Opté por tragarme el odio y el orgullo durante veinticinco años sin interrupción, y aunque no creo haberme arrepentido de aguantar así tanto tiempo, nunca pude olvidar al jovenzuelo frustrado que se revolvía de rabia en el catre de su celda. Un trauma que usted nunca tendrá, porque usted no sólo ha sido valiente, sino que no le ha temblado el pulso a la hora de asumir toda clase de daños colaterales, como lo que yo y otros muchos inocentes representamos en su atentado. La catastrófica magnitud de las consecuencias que antes mencionaba no le detuvo a usted ni a su conciencia. ¡Bravo! Puede usted decir que está donde está por valentía, y no por lo contrario, que es cuanto me llevé a la tumba sin que nadie reparara en ello, porque todos estaban demasiado ocupados en proclamar la injusticia de mi muerte, en preponderar el significado de la sangre inocente y en condenar el nombre de mi asesino, ese enérgico y osado joven al que ningún recato ni flaqueza le frenó en sus acciones. Creo que deberían haber convertido mi velatorio en un homenaje en su honor; en honor del hombre que luchó, mató y se hizo encarcelar en favor de sus convicciones y su sentimiento independentista. Usted representa un espíritu al que muchos hemos querido apelar, fracasando por culpa de nuestras conmiseraciones morales y nuestras terrenales flaquezas.
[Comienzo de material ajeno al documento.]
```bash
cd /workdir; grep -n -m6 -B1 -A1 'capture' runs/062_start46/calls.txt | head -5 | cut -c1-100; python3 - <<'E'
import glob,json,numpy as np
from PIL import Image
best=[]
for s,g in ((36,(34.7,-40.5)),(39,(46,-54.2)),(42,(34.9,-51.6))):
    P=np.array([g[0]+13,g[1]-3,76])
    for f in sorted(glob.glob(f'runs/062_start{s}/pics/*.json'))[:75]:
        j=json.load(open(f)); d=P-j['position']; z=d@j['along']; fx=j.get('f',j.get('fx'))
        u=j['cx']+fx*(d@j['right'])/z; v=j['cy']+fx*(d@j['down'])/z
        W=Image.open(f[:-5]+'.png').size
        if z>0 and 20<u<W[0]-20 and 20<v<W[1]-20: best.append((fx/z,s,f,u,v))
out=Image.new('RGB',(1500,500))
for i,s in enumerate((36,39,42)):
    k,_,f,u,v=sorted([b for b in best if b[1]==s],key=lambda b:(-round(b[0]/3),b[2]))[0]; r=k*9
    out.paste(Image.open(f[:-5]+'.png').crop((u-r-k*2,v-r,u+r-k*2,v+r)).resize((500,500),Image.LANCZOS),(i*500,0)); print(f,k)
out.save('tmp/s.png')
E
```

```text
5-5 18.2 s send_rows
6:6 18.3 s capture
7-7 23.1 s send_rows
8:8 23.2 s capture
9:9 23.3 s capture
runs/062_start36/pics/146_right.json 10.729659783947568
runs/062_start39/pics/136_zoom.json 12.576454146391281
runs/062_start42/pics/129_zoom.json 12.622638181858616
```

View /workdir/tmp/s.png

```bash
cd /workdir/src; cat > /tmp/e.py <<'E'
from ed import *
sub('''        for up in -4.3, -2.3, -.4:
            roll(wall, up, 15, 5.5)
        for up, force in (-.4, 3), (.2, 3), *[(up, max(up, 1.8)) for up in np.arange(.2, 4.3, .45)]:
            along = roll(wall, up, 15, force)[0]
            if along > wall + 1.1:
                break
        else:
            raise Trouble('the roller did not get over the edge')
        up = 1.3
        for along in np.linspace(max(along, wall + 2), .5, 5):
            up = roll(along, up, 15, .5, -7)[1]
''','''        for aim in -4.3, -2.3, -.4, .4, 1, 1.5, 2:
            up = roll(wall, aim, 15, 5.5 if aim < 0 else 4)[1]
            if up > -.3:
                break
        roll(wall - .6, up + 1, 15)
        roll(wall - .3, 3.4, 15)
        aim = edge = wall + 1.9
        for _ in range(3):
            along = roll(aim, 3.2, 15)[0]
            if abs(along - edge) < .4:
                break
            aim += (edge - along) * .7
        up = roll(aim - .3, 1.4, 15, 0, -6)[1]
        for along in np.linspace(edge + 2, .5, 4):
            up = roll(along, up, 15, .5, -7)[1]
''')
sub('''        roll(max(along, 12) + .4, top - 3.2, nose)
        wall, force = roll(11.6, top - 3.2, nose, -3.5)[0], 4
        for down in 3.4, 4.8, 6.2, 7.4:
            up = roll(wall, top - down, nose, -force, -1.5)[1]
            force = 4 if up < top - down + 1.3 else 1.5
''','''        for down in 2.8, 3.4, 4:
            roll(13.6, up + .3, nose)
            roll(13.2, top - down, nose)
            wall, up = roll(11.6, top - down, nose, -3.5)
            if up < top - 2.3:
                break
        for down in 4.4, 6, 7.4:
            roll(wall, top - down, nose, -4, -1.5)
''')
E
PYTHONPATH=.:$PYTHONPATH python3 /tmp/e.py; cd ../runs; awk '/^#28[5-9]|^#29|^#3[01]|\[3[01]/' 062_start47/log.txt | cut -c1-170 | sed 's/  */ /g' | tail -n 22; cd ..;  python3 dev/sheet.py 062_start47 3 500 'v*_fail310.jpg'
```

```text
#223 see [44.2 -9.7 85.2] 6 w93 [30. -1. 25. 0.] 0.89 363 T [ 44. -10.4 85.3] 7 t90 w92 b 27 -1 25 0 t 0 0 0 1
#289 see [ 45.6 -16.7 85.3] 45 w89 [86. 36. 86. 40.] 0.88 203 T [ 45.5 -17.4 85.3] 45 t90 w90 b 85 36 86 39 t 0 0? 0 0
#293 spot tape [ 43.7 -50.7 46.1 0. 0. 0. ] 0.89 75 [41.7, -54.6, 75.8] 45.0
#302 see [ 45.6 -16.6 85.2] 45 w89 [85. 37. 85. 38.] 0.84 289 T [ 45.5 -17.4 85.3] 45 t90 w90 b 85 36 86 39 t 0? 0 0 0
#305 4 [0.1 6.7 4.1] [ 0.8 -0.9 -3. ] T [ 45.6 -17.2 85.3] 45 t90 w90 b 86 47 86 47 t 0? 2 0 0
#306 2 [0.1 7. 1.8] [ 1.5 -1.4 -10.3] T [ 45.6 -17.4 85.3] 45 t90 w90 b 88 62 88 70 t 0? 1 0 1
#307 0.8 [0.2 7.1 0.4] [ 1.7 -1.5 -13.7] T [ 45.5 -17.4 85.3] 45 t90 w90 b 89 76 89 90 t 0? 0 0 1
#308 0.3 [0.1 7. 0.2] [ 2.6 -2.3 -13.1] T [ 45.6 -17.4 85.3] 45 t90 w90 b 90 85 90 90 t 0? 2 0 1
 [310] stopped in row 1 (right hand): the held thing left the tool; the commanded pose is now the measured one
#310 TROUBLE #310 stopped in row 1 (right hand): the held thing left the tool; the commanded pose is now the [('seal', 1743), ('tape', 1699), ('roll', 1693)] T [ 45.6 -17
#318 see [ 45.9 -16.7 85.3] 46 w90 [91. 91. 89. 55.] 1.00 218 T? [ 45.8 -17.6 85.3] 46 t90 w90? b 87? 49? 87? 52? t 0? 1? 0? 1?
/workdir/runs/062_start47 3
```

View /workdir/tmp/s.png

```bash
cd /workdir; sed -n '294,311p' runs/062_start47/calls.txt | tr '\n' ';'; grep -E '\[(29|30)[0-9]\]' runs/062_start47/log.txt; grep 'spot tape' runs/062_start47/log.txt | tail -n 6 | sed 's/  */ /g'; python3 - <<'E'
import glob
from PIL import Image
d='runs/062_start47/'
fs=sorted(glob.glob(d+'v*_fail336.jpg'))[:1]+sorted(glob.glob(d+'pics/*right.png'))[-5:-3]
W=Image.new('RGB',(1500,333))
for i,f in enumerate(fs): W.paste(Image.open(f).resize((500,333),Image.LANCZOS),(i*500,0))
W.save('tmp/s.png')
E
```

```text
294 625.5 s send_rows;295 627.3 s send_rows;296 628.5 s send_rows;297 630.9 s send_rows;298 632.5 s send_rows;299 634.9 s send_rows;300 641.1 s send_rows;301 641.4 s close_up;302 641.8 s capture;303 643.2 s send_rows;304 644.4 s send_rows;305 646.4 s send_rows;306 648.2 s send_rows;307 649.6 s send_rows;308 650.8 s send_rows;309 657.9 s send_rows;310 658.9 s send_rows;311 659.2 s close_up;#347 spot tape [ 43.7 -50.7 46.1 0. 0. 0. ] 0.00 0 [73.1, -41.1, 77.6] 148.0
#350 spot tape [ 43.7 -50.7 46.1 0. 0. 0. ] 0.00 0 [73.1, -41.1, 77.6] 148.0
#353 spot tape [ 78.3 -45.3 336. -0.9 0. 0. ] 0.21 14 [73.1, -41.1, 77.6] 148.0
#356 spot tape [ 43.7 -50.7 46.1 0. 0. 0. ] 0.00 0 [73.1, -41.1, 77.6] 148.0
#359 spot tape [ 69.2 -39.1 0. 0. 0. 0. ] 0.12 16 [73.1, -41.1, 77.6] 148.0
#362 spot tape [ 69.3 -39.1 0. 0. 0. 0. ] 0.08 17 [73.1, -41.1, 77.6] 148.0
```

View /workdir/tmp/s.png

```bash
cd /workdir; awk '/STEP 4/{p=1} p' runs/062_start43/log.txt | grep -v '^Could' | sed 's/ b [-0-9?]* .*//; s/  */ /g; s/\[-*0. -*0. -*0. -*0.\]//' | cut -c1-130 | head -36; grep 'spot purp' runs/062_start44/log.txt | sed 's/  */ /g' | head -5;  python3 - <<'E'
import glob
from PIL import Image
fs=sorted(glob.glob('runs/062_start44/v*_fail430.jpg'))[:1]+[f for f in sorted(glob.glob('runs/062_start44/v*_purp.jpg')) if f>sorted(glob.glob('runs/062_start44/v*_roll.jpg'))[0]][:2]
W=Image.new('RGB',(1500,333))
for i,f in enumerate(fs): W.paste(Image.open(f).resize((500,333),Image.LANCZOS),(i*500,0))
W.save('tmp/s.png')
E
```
Usted, por encima de todo, es un alma libre: un hombre que ha hecho cuanto ha querido y, por supuesto, ha terminado como ha pedido. He aquí servidor inclina el sombrero en su honor. Concédame el favor, ahora que tiene todo el tiempo del mundo para hacerlo, de pensar y reflexionar en torno a todo lo que le acabo de decir. Y no olvide nunca que a los difuntos siempre hay que leerlos entre líneas: si dijéramos lo que debemos decirles de una sentada y sin sarcasmos, correríamos el riesgo de asustarles demasiado.